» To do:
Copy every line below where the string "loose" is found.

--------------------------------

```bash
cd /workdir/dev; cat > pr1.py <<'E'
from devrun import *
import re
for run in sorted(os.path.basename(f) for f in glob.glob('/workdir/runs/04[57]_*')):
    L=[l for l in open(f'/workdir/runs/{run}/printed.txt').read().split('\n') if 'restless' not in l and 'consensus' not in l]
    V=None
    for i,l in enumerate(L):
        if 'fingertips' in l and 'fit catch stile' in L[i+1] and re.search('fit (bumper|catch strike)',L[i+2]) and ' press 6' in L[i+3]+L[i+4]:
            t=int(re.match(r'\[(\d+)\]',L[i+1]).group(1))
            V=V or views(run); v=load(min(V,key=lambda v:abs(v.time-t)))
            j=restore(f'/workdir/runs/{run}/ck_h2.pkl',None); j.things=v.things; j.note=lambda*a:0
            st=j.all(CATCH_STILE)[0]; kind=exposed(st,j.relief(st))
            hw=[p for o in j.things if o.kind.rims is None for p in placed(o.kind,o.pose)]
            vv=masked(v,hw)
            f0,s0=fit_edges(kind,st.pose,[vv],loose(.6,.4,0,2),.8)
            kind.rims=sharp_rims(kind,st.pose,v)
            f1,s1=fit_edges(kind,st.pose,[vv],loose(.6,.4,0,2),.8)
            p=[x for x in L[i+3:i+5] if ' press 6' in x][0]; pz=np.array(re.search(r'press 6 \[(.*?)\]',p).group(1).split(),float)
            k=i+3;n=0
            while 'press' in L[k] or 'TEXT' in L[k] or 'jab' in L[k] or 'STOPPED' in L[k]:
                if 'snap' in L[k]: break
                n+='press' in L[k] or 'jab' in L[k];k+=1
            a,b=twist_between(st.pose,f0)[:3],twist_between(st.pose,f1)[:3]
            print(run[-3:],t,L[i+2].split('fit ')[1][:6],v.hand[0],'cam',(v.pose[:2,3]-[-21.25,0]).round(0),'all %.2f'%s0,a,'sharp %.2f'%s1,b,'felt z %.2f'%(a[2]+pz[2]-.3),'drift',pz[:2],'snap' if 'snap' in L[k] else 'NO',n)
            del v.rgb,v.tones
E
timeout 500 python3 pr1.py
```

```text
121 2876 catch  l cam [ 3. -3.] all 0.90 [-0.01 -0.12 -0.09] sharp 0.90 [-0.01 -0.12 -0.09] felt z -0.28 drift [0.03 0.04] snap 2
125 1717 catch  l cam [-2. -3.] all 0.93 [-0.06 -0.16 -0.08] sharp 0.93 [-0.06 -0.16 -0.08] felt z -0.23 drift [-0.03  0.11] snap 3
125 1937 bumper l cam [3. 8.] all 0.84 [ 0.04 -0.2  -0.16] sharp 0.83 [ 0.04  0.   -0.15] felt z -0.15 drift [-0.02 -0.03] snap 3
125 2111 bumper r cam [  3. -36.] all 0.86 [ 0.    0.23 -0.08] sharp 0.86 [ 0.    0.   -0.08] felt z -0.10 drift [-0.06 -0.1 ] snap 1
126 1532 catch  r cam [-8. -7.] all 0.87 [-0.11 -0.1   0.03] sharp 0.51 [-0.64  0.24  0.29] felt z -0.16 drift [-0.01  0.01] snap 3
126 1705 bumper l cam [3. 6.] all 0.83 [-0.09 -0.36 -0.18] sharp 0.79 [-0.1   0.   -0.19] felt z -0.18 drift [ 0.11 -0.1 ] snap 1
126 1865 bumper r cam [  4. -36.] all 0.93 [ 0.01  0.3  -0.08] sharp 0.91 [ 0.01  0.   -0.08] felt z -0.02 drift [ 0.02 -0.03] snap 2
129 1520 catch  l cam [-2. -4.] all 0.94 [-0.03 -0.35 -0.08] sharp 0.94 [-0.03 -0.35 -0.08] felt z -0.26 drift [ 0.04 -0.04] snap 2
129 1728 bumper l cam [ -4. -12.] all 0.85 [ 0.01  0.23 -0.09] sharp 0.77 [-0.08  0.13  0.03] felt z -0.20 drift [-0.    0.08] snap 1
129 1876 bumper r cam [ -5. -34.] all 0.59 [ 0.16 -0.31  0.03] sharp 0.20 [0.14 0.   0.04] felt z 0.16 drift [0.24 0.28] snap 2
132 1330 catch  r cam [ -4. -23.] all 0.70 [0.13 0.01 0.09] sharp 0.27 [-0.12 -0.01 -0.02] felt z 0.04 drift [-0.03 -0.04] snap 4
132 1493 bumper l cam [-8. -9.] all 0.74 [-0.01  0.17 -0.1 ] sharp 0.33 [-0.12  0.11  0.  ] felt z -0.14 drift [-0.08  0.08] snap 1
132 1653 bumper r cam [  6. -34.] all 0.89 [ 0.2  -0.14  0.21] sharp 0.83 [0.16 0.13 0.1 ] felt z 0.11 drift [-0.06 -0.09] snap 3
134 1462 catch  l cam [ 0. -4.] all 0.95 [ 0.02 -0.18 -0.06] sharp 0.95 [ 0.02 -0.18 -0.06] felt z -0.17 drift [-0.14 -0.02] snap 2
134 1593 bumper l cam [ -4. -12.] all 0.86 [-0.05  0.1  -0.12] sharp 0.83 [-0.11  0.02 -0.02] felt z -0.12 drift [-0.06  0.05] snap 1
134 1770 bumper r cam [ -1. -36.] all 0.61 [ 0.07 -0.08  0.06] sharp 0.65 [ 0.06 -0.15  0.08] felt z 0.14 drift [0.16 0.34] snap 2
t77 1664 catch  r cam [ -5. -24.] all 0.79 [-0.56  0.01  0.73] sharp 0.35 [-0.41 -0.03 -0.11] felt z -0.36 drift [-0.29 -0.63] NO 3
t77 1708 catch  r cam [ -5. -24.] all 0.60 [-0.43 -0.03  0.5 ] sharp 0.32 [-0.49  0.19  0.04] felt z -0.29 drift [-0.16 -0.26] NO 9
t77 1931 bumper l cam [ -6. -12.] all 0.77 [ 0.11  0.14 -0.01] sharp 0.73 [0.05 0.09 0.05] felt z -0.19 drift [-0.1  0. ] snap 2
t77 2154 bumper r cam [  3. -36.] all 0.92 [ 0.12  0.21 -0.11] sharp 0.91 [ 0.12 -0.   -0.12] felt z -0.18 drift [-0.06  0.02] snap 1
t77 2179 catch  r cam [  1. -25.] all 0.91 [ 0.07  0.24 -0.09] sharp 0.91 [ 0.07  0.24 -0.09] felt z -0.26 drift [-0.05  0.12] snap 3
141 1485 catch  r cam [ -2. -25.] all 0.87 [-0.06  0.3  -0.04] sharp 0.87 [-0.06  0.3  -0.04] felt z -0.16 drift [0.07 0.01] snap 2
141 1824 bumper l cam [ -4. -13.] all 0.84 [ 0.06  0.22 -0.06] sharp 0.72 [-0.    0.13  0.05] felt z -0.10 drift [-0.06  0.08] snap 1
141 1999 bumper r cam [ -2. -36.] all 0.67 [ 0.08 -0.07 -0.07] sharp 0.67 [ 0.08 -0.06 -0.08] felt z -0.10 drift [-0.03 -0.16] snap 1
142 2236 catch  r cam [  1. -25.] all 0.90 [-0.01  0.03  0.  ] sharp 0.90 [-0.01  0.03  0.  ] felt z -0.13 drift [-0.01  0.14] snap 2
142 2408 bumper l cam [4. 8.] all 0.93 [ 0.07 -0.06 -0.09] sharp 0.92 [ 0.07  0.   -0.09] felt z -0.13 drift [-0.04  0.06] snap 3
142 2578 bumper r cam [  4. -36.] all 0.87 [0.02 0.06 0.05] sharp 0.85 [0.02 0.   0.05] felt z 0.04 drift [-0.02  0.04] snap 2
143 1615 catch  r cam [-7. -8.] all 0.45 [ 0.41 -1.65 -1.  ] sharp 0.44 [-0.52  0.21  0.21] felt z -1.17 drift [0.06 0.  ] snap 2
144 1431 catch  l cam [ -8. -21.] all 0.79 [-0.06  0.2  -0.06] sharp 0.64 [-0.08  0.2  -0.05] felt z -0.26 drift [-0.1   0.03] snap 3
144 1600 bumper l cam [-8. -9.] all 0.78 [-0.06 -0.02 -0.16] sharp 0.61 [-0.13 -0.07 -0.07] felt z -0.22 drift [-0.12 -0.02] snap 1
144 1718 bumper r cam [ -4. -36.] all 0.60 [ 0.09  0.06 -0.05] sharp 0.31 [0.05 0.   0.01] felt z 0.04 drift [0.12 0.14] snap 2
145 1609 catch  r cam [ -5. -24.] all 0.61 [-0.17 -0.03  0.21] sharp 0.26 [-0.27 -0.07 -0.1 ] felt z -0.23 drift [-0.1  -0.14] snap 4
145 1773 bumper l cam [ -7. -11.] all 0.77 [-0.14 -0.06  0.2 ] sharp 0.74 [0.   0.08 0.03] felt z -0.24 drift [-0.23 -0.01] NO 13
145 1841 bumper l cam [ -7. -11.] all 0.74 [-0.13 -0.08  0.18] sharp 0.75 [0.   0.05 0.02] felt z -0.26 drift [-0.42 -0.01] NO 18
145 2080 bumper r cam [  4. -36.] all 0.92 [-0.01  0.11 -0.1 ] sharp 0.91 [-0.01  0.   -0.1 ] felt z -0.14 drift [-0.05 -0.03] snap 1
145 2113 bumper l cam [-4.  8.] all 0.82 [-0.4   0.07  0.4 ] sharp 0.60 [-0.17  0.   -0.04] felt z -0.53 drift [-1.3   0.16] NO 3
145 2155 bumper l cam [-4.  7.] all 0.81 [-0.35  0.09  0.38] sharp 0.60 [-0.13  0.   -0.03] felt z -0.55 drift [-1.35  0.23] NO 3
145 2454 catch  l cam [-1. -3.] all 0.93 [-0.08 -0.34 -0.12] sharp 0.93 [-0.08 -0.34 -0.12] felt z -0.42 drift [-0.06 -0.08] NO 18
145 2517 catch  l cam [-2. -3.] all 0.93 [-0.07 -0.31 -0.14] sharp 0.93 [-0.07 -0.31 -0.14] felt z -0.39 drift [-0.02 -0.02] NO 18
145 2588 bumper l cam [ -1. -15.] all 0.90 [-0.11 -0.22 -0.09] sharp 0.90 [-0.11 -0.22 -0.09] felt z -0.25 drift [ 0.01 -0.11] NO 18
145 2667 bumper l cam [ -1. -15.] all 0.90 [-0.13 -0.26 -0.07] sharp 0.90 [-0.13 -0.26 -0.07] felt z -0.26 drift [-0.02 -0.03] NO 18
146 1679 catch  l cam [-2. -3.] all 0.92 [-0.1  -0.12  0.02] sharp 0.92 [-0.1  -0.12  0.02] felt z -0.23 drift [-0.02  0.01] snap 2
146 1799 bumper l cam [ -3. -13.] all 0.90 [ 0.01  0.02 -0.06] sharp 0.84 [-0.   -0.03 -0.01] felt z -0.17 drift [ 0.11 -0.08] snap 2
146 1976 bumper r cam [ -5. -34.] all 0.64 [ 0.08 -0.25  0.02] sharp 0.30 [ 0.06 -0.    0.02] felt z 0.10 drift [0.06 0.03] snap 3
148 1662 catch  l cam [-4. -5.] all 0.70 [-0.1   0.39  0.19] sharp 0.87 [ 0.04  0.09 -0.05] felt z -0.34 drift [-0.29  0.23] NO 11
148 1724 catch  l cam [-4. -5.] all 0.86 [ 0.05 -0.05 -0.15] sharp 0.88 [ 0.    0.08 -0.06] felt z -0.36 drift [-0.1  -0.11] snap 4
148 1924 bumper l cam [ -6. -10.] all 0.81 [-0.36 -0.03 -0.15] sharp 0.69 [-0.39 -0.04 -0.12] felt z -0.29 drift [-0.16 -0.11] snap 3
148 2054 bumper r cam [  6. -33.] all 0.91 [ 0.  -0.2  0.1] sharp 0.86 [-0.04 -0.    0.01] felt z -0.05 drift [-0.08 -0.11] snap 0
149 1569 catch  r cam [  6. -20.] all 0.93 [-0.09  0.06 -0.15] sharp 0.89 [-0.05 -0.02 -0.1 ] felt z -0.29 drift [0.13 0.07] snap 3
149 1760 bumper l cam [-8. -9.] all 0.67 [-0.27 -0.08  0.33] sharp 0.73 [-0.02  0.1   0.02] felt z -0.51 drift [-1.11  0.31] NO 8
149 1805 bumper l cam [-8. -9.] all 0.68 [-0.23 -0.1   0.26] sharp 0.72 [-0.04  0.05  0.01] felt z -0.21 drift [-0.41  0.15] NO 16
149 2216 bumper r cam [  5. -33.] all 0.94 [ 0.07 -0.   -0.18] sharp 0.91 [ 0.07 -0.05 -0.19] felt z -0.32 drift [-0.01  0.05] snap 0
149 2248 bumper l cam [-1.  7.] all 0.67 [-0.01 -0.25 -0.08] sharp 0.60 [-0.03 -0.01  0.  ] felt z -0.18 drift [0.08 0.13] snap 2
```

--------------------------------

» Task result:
            f0,s0=fit_edges(kind,st.pose,[vv],loose(.6,.4,0,2),.8)
            f1,s1=fit_edges(kind,st.pose,[vv],loose(.6,.4,0,2),.8)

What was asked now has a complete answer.